I loved it so much, I had to go back and see the work several times. Though Akomfrah’s film unfolds against images and events from the life of one man who arrived on these shores as an immigrant from Jamaica in 1951 and went on to graduate from Oxford University and build a career as an academic and media commentator, immersed in the flood of images on Akomfrah’s three huge screens, there are wider, deeper and more personal resonances: these are the times through which we have all lived these last 60 years. The carefully selected images of British society in flux and of rebellion and resistance in the decades following the 1950s represent my own history, if not my own experience.

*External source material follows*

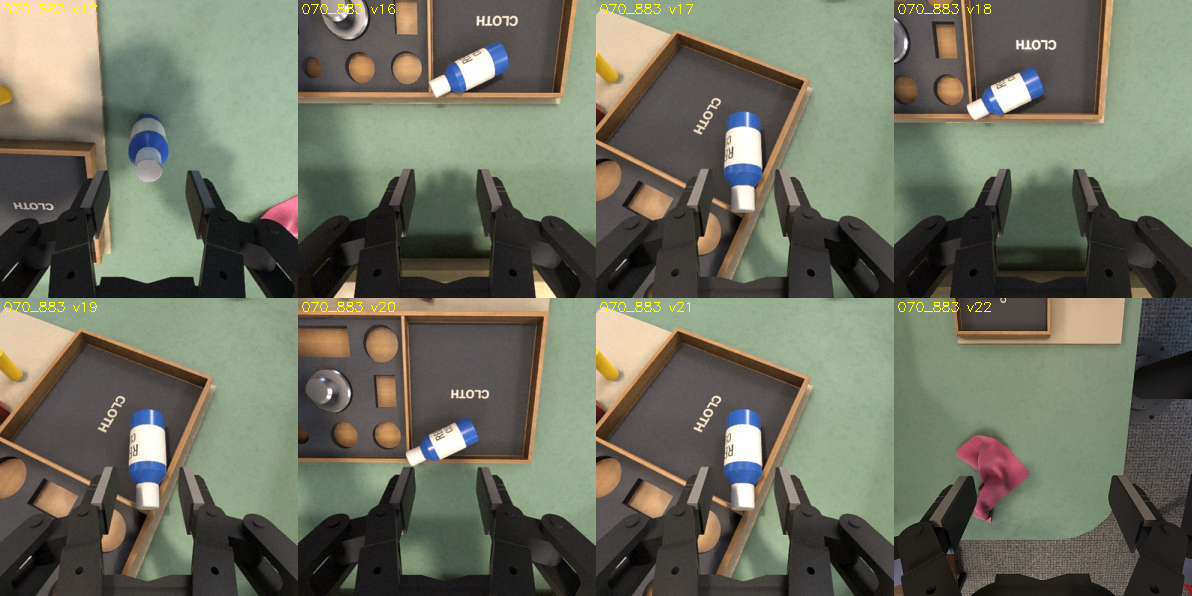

Identities are formed at the unstable point where personal lives meet the narrative of history. Identity is an ever-unfinished conversation.
– Stuart Hall
In this remarkable, multi-layered film Stuart Hall’s ideas about identity, immigration and selfhood (Hall’s own mellifluous voice captured in archive TV and radio clips) unfold against a kaleidoscope of images (newsreel footage and family photos and film) juxtaposed with readings from William Blake, Dickens, Mervyn Peake and Virginia Woolf, and music – the jazz that Hall loves, and a rich mixture of other tonalities, from the gospel voice of Mahalia Jackson to the ethereal, wordless chanting of Stephan Micus. The result is a brilliant work that combines biography, social and cultural history with a meditation on individual memory and personal identity.
It is dawn, England, across the city in the countryside the light grows. On the soundtrack, lines from Virginia Woolf’s The Waves:
The sun rose. Bars of yellow and green fell on the shore …Now, too, the rising sun came in at the window, touching the red-edged curtain …The wind rose. The waves drummed on the shore, like turbanned warriors, like turbanned men with poisoned assegais who, whirling their arms on high, advance upon the feeding flocks, the white sheep.
Sunlight slants across the verandah of the Hall family’s house in Jamaica.
‘I lived in the most exquisitely differentiated class system in the world.’
On Desert Island Discs in 2000, Hall tells Sue Lawley how, growing up in a middle-class Jamaican family of mixed Portuguese-Jewish, African and English descent, he absorbed a deep sense of an ambiguous identity from an early age: ‘I was three shades darker than anyone else in my family’. He felt an outsider even in his own home as a child, and was no less alienated as a student:
‘I was too black in my family…an outsider from the time I was born.’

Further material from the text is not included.